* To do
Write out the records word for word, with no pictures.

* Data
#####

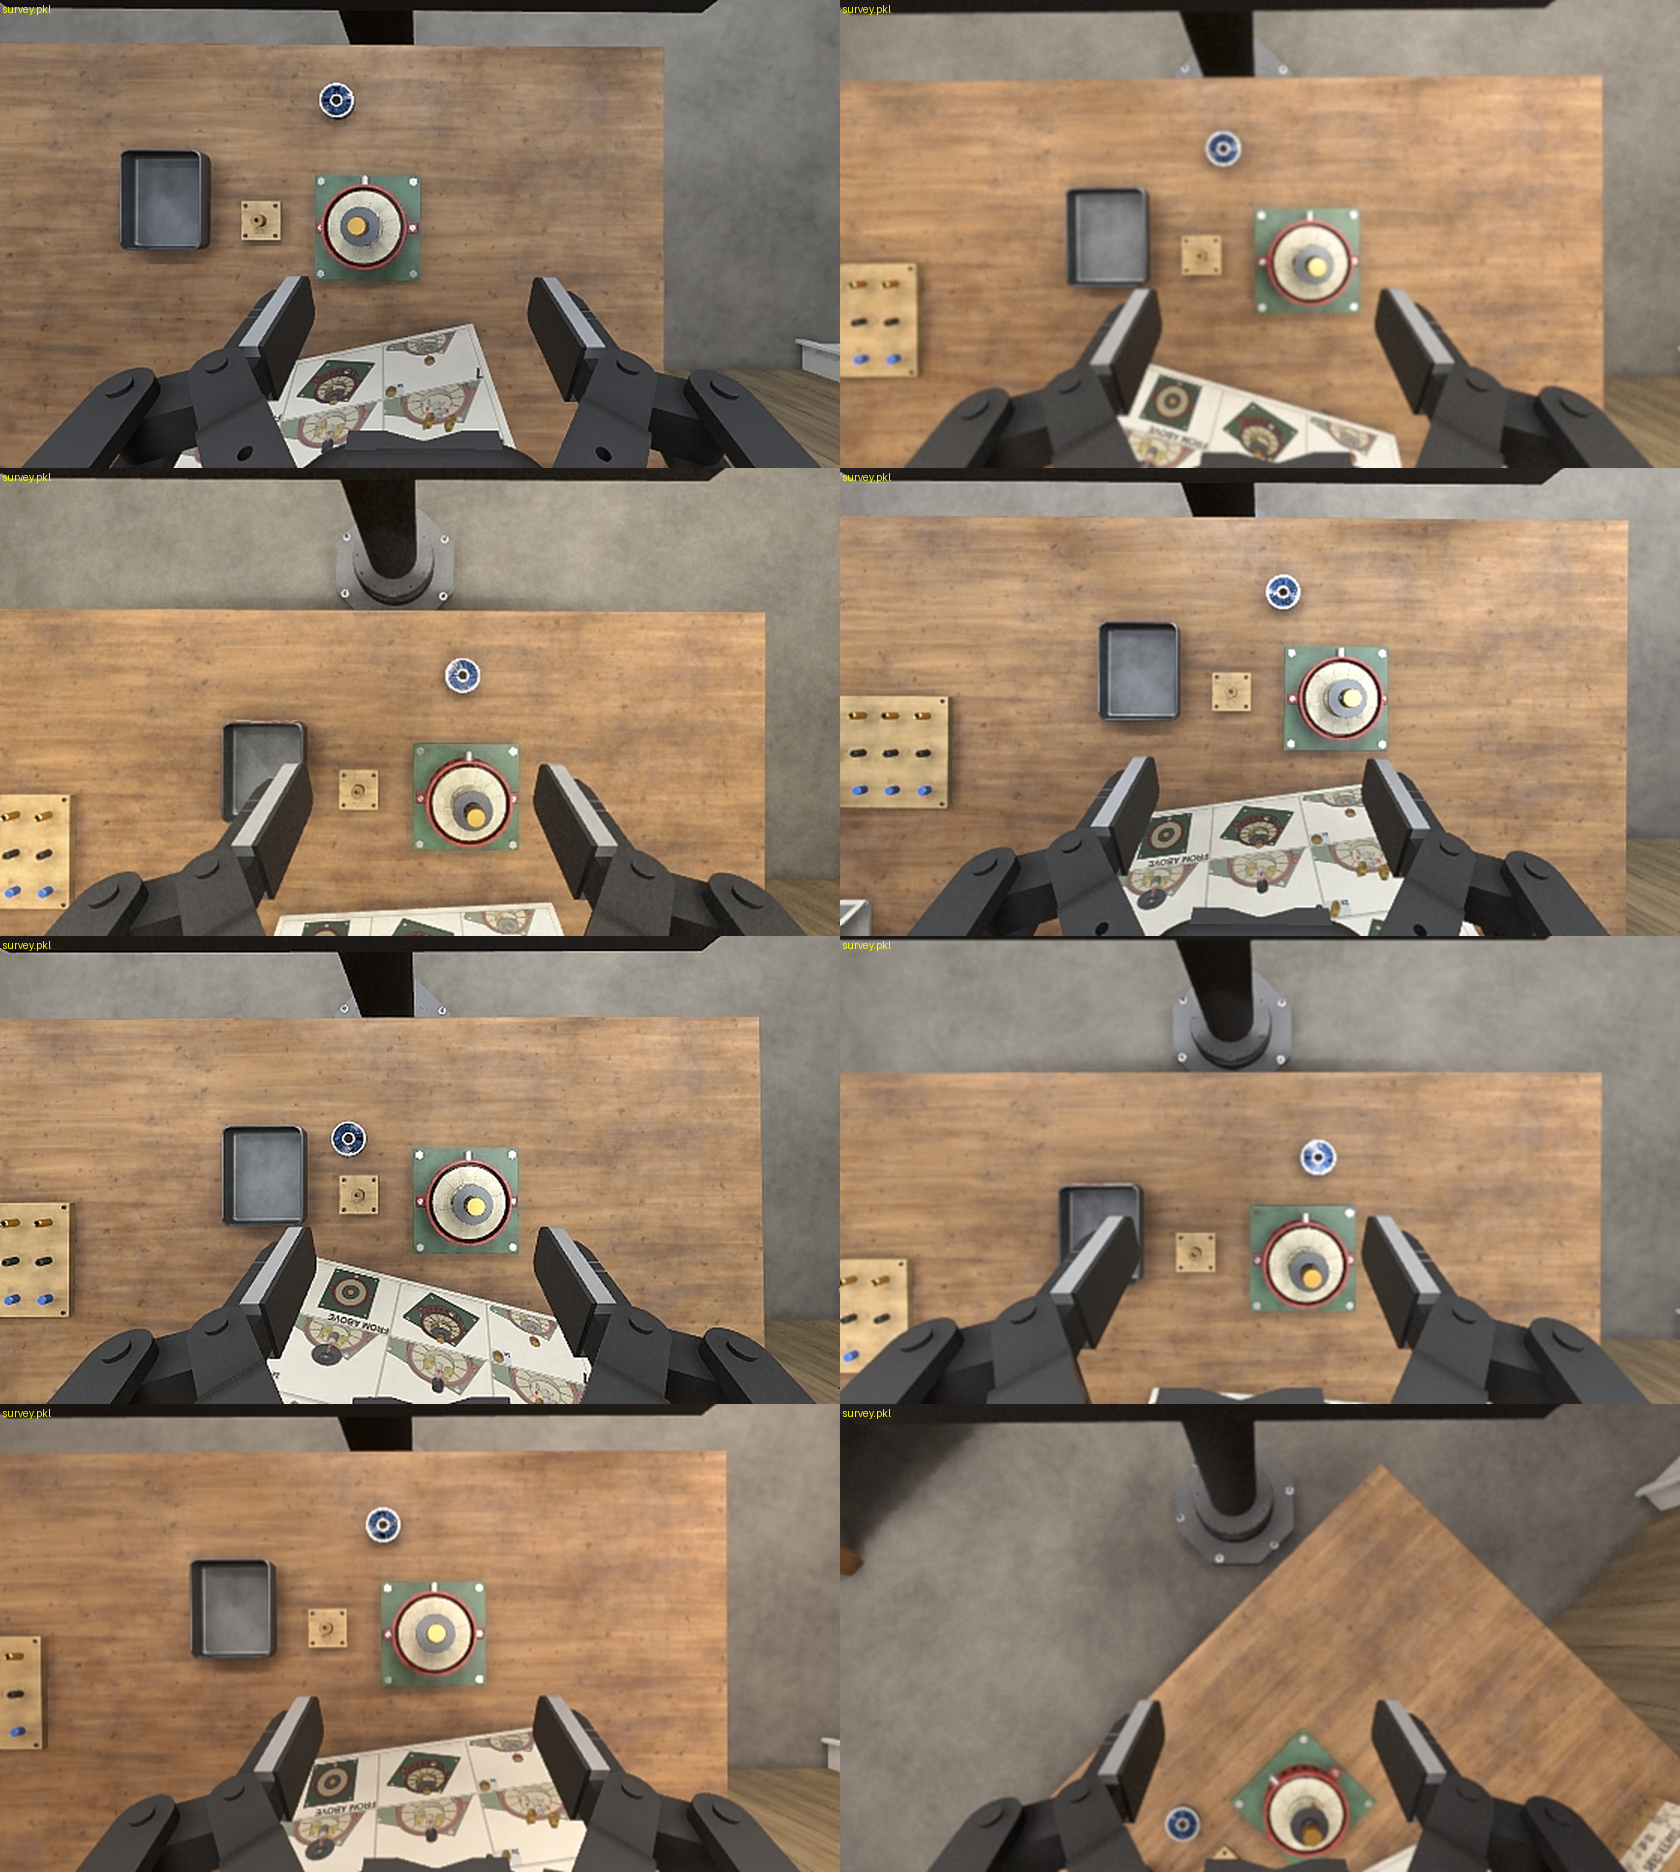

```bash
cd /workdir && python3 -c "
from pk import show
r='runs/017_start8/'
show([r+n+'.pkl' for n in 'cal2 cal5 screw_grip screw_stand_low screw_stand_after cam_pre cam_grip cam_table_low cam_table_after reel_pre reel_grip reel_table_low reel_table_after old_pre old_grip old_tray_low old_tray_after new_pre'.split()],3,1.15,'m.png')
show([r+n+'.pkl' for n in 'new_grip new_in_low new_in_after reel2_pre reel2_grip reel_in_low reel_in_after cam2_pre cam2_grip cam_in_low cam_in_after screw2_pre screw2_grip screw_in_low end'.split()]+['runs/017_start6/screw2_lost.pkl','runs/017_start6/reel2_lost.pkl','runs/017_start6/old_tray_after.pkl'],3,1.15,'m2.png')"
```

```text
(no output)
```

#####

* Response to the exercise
```bash
cd /workdir && python3 -c "
from pk import show
r='runs/017_start8/'
show([r+n+'.pkl' for n in 'cal2 cal5 screw_grip screw_stand_low screw_stand_after cam_pre cam_grip cam_table_low cam_table_after reel_pre reel_grip reel_table_low reel_table_after old_pre old_grip old_tray_low old_tray_after new_pre'.split()],3,1.15,'m.png')
show([r+n+'.pkl' for n in 'new_grip new_in_low new_in_after reel2_pre reel2_grip reel_in_low reel_in_after cam2_pre cam2_grip cam_in_low cam_in_after screw2_pre screw2_grip screw_in_low end'.split()]+['runs/017_start6/screw2_lost.pkl','runs/017_start6/reel2_lost.pkl','runs/017_start6/old_tray_after.pkl'],3,1.15,'m2.png')"
```

```text
(no output)
```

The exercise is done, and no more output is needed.